PepsiCo is lowering prices for brands including Doritos and Cheetos by up to 15% in a bid to reignite growth and win back inflation-wary consumers who have cut back on spending.
Executives at the beverage and snacking giant said the company tested out deeper price reductions during the second half of 2025 and found these initiatives improved purchase frequency with shoppers. PepsiCo is now rolling out broader price cuts across the U.S. this week that offer “greater affordability” on certain pack sizes for brands such as Lay’s, Tostitos, Doritos and Cheetos.
“We’ve spent the past year listening closely to consumers, and they’ve told us they’re feeling the strain,” Rachel Ferdinando, CEO of PepsiCo Foods U.S., said in a release. “Lowering prices is one step — an important one — in our commitment to deliver for consumers and strengthen our brands for the future.”
Stephen Schmitt, PepsiCo’s chief financial officer, characterized the price cuts as the company “playing offense,” and that the CPG giant was “excited about the initiatives and the benefits that will come both in volume and sales growth.” The company also was optimistic that the reductions would boost the “competitiveness” of its snacks business.
PepsiCo is the latest large food company to cut back prices in a bid to fuel growth. Cheerios and Nature Valley bar maker General Mills said in December it cut prices on nearly two-thirds of its grocery products in North America, resulting in an uptick in product volume.
Food companies have been increasing prices for several years in a bid to offset rising costs, optimistic that loyal consumers would follow.
But shoppers, many of whom are dealing with higher prices across the board for everyday necessities, are "tapped out," Brian Choi, a managing partner and CEO of The Food Institute, said in a recent interview. High prices have proven especially straining for low- and middle-income consumers.
Most food companies have reported that volumes have dropped as people purchase less or switch to cheaper private-label options. During its 2025 fiscal year, volume in PepsiCo’s food division dropped 2%, the company said Tuesday.

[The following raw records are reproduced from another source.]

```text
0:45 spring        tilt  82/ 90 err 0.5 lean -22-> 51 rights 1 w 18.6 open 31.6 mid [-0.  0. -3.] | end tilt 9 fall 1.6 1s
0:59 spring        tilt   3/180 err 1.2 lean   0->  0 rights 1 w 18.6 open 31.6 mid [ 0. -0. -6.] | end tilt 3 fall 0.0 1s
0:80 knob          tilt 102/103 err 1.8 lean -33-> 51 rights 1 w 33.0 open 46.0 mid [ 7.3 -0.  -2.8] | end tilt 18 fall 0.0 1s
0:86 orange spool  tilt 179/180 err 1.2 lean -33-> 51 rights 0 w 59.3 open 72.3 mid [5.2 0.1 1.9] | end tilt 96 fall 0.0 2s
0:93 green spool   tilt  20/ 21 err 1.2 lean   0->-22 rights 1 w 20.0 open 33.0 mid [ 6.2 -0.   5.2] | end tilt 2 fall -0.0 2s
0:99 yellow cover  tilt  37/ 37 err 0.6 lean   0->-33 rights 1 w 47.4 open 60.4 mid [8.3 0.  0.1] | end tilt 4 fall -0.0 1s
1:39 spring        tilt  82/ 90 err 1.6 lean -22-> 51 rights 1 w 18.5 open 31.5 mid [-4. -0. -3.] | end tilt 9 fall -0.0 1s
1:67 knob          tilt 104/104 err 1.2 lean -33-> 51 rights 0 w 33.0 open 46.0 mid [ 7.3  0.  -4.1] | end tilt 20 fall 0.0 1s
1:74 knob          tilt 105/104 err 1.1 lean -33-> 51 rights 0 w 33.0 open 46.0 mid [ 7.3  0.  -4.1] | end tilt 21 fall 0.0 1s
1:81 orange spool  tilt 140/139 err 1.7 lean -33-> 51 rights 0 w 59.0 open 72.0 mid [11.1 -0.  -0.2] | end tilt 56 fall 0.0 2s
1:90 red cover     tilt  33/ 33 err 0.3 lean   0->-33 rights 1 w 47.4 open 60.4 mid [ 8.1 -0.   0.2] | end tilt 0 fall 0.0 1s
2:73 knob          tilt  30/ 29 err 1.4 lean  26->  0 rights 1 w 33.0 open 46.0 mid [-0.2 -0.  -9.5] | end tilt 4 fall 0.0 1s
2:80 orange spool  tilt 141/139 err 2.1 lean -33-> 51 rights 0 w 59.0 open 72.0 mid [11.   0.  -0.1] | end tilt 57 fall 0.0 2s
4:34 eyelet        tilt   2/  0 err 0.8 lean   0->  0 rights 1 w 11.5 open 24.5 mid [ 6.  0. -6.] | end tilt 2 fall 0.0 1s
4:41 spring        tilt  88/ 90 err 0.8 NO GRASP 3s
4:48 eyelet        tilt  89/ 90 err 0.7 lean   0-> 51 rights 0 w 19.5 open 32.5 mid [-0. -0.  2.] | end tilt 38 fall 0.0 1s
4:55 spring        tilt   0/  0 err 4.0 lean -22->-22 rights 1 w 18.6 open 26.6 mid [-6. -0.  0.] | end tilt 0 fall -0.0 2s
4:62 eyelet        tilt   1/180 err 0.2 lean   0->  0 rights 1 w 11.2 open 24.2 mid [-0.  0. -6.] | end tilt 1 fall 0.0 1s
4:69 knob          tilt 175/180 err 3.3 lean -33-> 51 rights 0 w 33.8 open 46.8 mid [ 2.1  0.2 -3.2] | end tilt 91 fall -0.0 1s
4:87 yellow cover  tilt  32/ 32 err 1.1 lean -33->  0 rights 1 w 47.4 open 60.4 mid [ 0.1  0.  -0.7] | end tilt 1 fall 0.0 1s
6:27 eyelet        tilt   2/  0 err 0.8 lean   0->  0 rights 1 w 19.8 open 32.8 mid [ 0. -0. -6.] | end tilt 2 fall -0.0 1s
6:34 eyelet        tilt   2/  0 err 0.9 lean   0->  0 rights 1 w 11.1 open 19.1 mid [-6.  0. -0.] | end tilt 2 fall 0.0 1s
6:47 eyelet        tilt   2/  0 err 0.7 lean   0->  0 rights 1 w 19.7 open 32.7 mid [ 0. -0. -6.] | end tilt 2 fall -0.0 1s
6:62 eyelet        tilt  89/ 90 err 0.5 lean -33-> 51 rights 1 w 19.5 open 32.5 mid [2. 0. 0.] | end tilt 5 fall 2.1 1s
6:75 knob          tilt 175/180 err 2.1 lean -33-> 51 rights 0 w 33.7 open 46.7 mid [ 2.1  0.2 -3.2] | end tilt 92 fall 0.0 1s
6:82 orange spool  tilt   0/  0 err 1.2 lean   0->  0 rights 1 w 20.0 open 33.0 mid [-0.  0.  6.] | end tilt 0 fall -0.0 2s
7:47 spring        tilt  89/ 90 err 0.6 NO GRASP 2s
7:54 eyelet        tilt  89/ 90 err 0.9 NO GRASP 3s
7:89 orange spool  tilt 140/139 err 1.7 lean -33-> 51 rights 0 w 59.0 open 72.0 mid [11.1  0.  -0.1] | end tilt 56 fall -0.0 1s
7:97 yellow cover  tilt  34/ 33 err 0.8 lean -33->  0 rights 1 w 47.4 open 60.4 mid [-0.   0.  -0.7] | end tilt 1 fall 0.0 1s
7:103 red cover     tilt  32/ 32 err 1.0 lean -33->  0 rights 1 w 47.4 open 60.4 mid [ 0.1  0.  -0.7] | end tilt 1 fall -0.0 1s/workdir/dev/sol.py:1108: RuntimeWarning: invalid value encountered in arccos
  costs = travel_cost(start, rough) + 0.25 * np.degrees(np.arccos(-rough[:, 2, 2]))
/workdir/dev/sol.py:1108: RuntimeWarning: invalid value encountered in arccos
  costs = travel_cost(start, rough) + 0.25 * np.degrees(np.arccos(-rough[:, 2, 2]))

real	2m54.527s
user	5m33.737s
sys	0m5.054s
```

Price cuts come in the wake of mounting pressure from an activist investor, which has pushed PepsiCo to slash expenses and take other bold steps to save money and improve margins. Last year, PepsiCo announced it closed snacking plants in Florida, New York and California and planned to reduce the number of products it sells by nearly 20%.
The savings generated from the cost-cutting moves will help fund the price reductions, the company said.
However, PepsiCo is not only depending on price drops to spur demand. The New York-based company has a substantial innovation pipeline that reimagines many of its core brands to meet demands from consumers around health and wellness.
PepsiCo has announced versions of Cheetos and Doritos without artificial dyes, used olive or avocado oil in some products and touted the launch of snack options with trendy ingredients, such as protein-enhanced Doritos. Its beverage business also has responded with the debut of Pepsi with prebiotics.